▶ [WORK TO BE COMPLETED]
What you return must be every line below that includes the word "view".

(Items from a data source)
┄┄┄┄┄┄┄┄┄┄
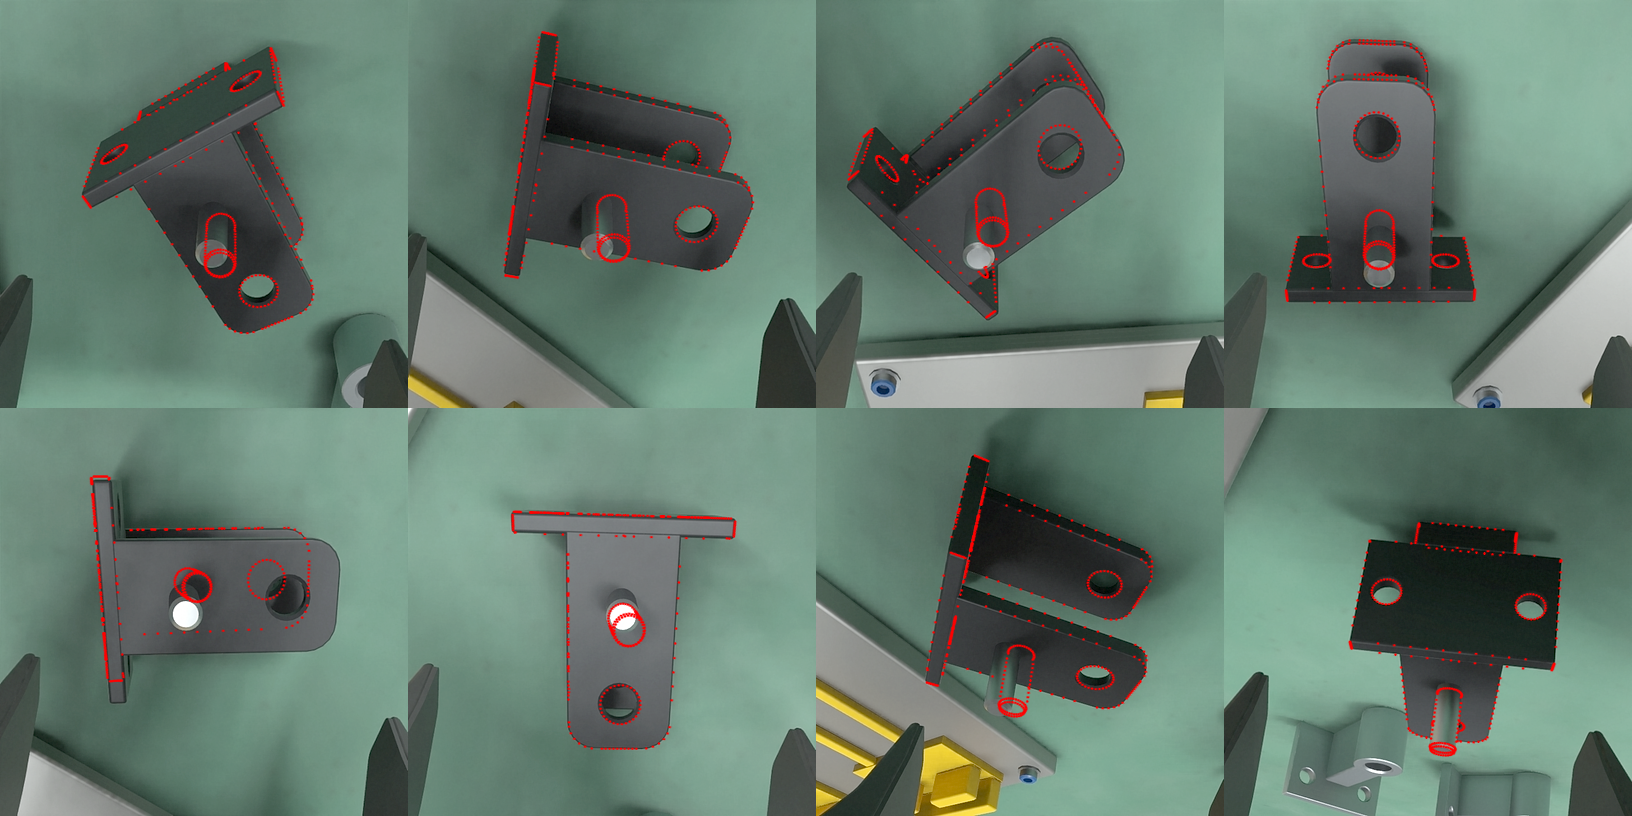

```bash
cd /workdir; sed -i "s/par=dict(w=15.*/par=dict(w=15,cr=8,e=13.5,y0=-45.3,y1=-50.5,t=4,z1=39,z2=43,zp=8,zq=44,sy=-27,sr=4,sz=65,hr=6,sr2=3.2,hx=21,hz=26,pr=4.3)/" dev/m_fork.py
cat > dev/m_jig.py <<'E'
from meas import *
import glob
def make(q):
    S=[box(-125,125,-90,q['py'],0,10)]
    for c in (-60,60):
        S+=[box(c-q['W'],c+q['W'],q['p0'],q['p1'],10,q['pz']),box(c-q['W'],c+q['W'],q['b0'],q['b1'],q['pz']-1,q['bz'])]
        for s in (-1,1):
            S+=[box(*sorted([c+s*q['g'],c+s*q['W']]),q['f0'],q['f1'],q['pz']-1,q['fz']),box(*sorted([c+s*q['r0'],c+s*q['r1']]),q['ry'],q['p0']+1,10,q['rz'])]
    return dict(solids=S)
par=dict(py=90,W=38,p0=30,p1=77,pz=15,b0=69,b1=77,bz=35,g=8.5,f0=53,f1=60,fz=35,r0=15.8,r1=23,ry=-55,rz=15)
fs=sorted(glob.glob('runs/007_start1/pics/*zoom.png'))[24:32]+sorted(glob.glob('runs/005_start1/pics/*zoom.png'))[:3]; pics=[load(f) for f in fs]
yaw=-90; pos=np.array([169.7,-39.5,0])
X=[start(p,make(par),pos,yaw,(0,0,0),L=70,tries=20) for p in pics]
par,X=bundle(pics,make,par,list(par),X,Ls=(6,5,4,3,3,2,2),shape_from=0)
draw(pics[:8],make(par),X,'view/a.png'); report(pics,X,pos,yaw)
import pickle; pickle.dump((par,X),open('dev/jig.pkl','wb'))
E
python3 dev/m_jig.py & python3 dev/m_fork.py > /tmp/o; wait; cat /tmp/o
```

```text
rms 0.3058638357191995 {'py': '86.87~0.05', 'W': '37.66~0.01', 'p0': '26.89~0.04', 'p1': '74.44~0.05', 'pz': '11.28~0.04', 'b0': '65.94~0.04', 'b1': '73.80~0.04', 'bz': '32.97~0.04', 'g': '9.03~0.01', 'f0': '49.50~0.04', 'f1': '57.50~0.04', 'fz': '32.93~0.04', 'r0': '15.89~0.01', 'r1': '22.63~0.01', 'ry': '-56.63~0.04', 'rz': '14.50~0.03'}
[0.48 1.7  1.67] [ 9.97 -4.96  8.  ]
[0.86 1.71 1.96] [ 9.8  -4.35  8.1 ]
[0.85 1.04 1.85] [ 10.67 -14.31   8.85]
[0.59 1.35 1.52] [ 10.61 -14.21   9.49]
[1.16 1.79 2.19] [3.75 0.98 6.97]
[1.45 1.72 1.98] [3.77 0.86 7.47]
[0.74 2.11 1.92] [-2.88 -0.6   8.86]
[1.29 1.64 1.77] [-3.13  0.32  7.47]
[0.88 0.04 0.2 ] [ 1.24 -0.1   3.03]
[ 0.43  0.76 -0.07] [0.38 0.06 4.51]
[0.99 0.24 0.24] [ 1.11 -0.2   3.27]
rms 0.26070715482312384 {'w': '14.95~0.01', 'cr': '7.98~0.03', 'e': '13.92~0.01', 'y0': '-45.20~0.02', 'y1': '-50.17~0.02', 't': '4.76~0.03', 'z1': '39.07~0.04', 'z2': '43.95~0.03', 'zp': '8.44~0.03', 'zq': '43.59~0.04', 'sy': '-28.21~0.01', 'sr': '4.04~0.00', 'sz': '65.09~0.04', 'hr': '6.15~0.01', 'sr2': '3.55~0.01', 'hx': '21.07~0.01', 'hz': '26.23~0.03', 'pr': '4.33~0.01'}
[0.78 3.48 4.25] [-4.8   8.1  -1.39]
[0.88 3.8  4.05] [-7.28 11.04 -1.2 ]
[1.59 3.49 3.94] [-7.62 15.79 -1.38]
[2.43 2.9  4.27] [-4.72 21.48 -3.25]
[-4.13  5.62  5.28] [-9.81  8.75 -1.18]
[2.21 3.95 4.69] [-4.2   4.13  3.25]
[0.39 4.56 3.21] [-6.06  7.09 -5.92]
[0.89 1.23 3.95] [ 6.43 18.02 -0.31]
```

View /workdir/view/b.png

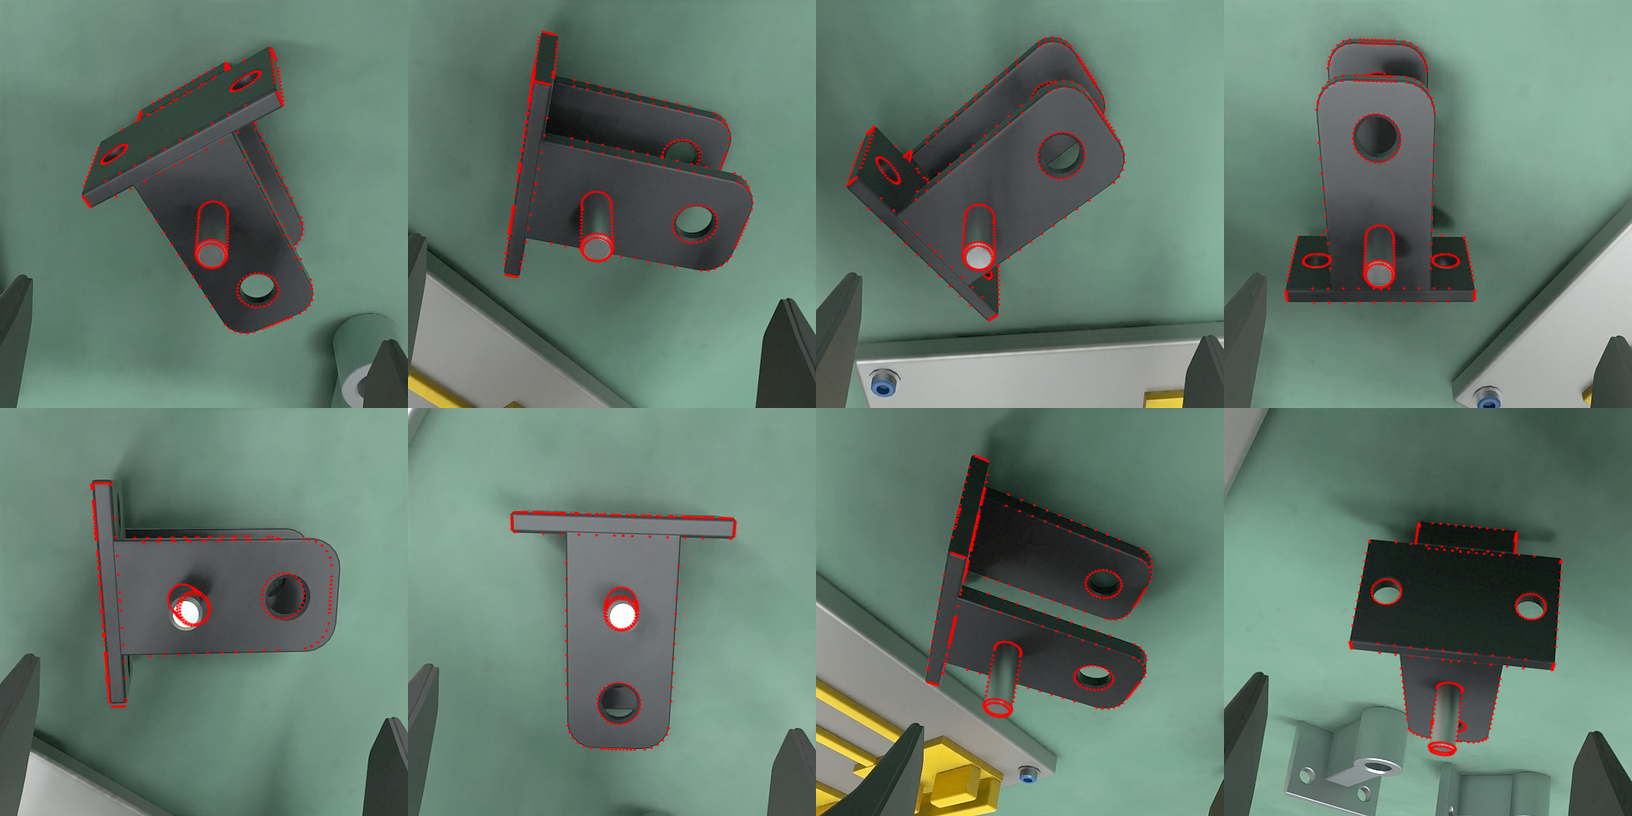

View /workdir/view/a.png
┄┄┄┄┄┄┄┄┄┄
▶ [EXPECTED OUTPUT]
draw(pics[:8],make(par),X,'view/a.png'); report(pics,X,pos,yaw)
View /workdir/view/b.png
View /workdir/view/a.png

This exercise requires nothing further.